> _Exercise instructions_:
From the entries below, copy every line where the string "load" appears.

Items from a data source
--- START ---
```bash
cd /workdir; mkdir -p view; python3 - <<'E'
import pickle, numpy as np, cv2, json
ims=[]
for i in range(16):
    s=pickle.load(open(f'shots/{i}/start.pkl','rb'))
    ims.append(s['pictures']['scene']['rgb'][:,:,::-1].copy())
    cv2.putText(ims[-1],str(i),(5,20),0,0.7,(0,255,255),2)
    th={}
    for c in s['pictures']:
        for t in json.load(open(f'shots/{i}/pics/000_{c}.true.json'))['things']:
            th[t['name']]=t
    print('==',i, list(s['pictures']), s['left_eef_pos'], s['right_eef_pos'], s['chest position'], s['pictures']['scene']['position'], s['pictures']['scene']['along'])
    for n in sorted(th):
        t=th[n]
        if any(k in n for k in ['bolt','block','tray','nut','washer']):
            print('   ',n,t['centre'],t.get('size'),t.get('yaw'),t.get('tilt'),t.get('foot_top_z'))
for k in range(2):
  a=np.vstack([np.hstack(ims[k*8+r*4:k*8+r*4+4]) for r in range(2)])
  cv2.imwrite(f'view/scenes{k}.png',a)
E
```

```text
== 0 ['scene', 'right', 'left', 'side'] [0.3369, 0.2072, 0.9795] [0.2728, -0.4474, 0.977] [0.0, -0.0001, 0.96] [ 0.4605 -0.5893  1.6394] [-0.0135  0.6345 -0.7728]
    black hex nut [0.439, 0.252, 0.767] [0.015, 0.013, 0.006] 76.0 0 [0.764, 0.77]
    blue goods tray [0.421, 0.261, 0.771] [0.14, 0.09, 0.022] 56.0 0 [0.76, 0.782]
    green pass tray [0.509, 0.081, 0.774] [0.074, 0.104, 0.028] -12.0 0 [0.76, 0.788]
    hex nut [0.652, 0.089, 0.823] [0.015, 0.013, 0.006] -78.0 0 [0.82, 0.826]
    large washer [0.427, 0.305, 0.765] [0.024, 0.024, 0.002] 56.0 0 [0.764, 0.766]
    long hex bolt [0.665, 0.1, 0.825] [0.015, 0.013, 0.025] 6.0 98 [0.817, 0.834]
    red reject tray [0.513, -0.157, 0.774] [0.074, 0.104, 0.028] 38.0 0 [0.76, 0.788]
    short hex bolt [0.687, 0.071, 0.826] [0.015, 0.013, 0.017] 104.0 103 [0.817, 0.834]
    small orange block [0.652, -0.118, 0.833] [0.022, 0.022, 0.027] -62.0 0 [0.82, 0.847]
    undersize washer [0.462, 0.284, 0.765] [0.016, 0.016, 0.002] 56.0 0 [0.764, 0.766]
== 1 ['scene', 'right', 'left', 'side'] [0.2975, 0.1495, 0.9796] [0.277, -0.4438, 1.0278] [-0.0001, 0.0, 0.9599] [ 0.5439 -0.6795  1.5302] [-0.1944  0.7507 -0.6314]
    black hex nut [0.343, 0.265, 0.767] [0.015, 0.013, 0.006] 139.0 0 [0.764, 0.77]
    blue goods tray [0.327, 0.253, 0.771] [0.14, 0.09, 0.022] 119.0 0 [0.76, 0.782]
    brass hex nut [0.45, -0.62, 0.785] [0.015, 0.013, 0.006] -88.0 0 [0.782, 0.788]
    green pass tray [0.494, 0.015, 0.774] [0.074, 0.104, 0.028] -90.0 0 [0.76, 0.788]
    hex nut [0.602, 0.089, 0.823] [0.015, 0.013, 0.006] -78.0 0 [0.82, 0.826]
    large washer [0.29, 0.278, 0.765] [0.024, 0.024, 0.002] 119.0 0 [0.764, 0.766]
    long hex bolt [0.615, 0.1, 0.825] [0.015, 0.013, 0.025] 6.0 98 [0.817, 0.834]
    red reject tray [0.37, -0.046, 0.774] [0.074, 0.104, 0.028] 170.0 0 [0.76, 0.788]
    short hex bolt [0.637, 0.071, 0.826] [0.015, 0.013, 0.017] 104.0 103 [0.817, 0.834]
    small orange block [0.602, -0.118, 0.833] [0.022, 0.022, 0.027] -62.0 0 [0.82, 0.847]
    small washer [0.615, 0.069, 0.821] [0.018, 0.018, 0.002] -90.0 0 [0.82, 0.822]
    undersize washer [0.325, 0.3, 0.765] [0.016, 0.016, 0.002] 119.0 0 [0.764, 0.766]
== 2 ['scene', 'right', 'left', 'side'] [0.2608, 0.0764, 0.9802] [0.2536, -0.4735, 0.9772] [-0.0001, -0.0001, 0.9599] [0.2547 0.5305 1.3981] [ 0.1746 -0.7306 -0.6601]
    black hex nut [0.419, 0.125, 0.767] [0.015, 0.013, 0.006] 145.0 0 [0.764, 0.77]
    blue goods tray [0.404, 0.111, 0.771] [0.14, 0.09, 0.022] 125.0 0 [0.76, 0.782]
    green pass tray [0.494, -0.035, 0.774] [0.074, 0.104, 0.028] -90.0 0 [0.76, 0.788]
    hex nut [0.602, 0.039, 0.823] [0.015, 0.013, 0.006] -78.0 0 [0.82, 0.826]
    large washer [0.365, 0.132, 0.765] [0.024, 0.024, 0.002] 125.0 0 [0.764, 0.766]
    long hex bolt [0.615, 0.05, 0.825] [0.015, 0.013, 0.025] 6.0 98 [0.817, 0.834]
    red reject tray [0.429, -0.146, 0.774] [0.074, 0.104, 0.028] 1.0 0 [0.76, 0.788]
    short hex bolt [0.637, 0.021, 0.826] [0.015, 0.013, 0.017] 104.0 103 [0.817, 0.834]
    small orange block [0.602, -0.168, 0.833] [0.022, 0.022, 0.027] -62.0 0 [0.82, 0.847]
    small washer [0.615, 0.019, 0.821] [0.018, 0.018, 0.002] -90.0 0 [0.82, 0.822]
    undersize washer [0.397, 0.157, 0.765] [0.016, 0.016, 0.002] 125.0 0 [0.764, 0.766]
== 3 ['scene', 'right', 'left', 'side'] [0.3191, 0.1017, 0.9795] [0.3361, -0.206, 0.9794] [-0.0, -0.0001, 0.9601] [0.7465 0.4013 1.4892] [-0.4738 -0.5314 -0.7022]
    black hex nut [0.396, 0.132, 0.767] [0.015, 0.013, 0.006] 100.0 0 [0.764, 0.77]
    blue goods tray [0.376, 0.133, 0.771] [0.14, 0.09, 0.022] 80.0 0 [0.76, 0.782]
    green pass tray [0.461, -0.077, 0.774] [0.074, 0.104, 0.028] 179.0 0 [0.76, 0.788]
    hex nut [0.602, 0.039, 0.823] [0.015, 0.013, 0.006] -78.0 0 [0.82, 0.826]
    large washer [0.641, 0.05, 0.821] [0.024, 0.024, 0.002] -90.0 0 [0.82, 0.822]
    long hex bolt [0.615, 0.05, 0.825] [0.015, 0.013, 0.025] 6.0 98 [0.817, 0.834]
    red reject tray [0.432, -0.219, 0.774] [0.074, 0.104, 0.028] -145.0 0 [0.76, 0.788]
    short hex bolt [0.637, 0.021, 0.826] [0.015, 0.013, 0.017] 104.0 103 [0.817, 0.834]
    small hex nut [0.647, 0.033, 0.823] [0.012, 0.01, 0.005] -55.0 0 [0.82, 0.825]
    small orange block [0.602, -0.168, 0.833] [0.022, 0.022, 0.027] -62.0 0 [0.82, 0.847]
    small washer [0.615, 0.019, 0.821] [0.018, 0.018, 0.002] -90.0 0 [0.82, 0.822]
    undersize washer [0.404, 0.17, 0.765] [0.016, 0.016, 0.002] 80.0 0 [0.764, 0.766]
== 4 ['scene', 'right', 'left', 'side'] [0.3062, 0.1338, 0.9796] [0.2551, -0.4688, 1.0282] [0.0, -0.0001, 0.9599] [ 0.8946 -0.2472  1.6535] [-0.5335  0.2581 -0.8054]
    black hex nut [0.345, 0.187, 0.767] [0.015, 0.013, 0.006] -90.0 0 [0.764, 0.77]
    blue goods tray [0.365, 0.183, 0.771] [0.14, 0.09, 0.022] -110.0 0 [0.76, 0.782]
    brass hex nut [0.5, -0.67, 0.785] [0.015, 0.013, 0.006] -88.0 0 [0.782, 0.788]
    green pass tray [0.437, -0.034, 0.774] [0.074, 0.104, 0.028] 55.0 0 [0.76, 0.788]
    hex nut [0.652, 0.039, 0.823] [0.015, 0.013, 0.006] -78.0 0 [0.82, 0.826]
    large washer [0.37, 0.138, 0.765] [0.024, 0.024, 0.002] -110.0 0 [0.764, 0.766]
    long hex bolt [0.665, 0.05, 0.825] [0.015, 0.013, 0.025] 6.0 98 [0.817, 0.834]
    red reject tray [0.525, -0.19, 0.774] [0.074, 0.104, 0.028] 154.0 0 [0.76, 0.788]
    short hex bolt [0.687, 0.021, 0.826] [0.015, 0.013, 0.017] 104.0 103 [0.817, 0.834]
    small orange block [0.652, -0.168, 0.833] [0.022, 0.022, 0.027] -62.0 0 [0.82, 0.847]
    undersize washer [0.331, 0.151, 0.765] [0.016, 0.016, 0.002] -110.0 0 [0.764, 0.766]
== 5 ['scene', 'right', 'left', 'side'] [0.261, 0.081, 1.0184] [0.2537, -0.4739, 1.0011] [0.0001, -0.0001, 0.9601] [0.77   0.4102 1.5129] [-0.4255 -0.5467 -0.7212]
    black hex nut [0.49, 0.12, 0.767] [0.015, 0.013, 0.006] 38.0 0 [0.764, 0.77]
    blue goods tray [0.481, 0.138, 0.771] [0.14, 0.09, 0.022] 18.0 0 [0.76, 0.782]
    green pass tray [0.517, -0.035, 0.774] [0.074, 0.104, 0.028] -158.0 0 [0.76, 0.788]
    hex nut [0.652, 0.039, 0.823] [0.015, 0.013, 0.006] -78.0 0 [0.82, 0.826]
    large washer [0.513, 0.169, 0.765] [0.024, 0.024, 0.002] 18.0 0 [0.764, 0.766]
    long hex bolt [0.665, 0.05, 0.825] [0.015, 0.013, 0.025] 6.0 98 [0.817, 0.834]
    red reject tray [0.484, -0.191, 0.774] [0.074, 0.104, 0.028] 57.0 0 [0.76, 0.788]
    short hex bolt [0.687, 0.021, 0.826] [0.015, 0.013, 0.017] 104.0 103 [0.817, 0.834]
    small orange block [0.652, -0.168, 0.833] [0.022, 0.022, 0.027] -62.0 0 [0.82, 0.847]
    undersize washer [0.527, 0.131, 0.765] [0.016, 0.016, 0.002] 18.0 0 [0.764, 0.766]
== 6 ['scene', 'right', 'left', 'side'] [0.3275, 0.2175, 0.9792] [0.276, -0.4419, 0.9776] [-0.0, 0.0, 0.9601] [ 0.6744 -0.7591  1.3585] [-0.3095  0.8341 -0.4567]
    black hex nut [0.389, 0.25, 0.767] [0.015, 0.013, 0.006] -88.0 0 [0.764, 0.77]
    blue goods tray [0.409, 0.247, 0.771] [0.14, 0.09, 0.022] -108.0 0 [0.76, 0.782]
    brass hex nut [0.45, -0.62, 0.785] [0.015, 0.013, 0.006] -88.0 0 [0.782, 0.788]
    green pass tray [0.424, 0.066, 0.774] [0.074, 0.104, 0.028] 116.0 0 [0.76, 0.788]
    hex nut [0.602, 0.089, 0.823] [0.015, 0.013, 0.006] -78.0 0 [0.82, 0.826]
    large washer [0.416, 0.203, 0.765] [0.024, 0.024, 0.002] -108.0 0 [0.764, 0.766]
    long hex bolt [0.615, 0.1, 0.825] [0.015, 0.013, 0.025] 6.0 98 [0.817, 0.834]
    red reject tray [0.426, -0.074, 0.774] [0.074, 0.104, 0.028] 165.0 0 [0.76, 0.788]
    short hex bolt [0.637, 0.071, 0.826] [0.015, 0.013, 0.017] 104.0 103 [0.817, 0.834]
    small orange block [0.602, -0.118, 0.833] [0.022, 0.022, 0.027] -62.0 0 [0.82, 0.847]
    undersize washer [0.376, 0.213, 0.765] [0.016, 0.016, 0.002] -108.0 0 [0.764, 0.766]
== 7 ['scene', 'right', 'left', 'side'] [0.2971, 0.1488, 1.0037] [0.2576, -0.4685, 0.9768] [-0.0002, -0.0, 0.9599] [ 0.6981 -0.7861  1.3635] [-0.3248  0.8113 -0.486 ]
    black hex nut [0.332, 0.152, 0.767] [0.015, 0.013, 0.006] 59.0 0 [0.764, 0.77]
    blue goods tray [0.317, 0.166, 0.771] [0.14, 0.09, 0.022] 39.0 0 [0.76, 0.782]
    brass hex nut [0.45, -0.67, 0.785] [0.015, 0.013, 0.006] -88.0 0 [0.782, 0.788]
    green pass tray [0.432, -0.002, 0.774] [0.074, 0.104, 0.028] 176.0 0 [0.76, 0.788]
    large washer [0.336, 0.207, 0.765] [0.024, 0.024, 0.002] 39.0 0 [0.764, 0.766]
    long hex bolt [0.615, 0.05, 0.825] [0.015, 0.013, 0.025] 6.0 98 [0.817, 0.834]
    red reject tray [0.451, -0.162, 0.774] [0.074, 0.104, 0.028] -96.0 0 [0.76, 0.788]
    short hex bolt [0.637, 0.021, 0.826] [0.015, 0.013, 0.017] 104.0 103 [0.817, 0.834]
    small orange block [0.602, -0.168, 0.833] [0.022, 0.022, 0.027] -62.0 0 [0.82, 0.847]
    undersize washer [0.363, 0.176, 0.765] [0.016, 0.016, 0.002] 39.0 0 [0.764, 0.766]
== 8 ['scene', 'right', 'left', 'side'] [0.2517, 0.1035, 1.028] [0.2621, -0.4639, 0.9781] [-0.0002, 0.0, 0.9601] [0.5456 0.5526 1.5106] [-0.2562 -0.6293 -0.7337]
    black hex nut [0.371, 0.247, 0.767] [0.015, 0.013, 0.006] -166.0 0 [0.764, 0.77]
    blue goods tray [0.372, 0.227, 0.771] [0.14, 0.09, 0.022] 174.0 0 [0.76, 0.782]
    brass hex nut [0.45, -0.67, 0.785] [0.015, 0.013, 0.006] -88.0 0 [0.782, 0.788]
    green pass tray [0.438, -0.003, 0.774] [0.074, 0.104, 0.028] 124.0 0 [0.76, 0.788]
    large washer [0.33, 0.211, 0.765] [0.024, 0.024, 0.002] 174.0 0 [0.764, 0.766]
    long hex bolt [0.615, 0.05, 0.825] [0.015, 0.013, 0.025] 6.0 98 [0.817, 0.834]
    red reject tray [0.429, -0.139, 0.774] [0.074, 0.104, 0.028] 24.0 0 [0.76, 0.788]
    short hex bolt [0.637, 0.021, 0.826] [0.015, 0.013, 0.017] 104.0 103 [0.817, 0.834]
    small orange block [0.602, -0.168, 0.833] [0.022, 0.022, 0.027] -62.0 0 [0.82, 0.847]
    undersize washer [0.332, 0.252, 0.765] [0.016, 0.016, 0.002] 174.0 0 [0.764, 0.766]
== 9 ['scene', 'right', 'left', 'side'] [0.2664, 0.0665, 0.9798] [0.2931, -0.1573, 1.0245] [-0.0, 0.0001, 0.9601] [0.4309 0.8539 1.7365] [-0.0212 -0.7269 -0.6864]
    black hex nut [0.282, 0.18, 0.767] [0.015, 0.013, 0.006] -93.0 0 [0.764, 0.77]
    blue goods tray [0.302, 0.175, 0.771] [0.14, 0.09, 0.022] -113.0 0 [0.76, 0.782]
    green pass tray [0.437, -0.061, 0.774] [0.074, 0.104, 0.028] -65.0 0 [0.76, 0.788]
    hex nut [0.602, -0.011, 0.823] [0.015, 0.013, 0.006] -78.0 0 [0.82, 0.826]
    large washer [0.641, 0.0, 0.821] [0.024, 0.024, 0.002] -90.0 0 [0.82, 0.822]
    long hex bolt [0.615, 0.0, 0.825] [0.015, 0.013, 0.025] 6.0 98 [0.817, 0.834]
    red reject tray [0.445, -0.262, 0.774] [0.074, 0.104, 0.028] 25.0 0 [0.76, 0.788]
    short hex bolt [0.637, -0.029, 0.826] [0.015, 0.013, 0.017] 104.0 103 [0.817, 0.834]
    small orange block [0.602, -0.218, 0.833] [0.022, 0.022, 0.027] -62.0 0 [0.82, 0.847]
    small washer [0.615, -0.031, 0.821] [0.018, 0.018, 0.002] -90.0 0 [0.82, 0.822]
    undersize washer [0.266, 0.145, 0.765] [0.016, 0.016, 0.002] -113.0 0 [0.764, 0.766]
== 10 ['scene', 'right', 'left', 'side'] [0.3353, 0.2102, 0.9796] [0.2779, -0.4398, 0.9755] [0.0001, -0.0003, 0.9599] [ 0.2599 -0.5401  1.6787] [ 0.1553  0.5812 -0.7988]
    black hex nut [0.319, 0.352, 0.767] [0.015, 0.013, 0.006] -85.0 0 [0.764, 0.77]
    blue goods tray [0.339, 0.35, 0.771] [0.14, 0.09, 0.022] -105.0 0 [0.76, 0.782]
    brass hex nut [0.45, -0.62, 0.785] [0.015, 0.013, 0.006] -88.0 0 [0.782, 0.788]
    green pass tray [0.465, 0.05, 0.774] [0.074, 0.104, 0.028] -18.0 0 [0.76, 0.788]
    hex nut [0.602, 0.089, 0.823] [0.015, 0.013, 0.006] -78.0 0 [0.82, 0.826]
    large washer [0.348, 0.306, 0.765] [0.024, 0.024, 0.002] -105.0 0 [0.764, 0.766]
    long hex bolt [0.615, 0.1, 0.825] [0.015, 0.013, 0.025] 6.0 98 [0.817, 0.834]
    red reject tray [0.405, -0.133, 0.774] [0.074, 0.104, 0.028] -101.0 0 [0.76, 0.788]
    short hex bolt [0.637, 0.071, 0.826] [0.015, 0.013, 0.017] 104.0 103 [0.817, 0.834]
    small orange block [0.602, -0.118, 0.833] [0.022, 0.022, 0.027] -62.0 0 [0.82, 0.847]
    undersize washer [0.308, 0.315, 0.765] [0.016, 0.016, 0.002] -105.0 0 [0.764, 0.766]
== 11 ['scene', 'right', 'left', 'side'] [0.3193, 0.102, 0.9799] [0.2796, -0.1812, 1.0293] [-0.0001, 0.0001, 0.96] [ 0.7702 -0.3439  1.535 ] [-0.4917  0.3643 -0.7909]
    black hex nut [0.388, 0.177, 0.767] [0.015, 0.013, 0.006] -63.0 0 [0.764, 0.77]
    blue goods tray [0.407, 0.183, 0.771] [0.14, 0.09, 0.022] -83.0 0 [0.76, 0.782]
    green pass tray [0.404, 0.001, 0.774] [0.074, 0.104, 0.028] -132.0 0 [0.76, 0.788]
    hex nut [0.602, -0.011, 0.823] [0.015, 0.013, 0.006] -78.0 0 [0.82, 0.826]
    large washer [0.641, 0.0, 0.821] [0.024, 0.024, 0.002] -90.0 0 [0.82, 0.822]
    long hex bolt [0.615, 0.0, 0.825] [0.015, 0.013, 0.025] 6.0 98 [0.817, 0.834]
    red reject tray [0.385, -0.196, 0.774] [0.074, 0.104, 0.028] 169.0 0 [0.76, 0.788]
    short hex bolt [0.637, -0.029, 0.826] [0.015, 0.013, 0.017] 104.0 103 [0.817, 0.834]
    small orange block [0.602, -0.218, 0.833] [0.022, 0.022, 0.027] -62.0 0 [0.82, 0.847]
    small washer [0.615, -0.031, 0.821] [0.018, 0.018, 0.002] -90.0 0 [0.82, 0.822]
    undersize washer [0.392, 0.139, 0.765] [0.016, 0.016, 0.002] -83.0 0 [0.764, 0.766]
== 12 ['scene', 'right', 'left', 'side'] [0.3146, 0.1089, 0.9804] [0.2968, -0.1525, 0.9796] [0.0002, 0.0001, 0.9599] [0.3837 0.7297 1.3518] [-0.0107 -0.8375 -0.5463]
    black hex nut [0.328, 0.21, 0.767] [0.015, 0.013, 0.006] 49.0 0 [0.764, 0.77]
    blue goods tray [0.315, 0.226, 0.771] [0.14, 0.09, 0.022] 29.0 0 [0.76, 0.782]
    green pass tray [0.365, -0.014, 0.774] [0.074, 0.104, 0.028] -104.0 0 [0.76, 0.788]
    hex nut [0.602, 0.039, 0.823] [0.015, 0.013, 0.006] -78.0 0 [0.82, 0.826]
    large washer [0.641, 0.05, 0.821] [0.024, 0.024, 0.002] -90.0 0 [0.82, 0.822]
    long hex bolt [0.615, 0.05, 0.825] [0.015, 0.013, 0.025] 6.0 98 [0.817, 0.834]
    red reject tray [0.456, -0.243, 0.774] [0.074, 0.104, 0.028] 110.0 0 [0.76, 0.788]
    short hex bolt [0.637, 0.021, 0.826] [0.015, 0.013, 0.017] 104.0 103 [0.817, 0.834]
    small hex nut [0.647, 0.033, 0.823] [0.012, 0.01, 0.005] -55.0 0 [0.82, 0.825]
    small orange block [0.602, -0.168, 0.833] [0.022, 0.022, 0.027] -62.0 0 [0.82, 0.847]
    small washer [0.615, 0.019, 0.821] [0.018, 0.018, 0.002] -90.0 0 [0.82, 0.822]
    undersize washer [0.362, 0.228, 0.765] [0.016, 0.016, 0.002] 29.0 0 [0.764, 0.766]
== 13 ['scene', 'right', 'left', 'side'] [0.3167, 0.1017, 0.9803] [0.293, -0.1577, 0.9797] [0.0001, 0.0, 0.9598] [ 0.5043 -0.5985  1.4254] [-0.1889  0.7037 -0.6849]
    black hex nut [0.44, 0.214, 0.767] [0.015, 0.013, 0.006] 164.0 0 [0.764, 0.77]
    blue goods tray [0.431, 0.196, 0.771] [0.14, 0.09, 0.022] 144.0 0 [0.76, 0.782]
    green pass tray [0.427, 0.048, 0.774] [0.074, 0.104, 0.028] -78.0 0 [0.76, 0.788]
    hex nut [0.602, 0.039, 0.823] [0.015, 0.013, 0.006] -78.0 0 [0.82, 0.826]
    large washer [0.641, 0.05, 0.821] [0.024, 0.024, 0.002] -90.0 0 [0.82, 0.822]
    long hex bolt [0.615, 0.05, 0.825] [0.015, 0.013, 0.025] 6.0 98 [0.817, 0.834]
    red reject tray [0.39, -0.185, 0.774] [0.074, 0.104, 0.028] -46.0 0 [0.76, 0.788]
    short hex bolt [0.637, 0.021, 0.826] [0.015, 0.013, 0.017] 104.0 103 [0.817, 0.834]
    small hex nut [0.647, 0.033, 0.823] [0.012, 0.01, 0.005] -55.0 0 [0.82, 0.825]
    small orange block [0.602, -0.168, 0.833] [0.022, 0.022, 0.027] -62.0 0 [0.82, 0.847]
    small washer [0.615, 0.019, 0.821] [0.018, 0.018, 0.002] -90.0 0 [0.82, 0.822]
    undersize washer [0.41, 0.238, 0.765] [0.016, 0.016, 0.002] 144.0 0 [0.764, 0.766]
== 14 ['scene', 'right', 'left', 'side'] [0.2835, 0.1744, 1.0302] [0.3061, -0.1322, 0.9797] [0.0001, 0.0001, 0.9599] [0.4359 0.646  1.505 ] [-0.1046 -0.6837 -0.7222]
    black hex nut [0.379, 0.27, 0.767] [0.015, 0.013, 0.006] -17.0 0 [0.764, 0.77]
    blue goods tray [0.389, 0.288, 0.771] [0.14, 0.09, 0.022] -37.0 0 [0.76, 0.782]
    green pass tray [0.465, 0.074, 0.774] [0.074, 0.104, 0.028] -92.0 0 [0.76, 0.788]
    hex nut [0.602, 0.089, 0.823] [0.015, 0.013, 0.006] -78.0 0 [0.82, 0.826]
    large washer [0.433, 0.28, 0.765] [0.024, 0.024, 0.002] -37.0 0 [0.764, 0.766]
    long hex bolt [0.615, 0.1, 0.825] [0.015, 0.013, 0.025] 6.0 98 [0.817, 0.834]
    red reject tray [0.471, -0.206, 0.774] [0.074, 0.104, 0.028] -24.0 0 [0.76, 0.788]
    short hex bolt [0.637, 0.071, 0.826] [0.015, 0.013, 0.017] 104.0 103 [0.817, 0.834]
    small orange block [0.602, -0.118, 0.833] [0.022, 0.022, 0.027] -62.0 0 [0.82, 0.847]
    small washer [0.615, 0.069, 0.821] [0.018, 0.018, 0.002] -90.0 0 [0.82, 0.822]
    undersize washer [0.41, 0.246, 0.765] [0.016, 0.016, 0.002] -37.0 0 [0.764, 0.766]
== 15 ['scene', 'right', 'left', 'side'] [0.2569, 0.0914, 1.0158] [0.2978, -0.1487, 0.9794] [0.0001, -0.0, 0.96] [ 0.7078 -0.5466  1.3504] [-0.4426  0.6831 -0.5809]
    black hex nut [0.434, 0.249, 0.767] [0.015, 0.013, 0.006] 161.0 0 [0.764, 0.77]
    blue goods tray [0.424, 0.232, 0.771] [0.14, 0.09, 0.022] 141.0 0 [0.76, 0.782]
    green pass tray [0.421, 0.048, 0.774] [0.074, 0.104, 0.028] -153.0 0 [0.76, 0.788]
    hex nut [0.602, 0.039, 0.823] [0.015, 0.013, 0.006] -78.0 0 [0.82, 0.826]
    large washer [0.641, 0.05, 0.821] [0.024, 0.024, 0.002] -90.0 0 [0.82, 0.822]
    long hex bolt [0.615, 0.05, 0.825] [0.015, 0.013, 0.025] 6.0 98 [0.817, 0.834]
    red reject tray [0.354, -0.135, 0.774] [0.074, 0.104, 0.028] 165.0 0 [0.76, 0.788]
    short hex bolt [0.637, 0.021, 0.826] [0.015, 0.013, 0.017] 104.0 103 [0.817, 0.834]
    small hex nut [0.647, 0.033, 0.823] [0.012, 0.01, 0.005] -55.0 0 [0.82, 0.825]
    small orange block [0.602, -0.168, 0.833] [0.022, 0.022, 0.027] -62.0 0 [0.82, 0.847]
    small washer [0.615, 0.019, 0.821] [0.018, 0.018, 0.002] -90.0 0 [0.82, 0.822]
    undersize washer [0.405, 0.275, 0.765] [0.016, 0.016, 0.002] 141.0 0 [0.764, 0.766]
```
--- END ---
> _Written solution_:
    s=pickle.load(open(f'shots/{i}/start.pkl','rb'))
        for t in json.load(open(f'shots/{i}/pics/000_{c}.true.json'))['things']:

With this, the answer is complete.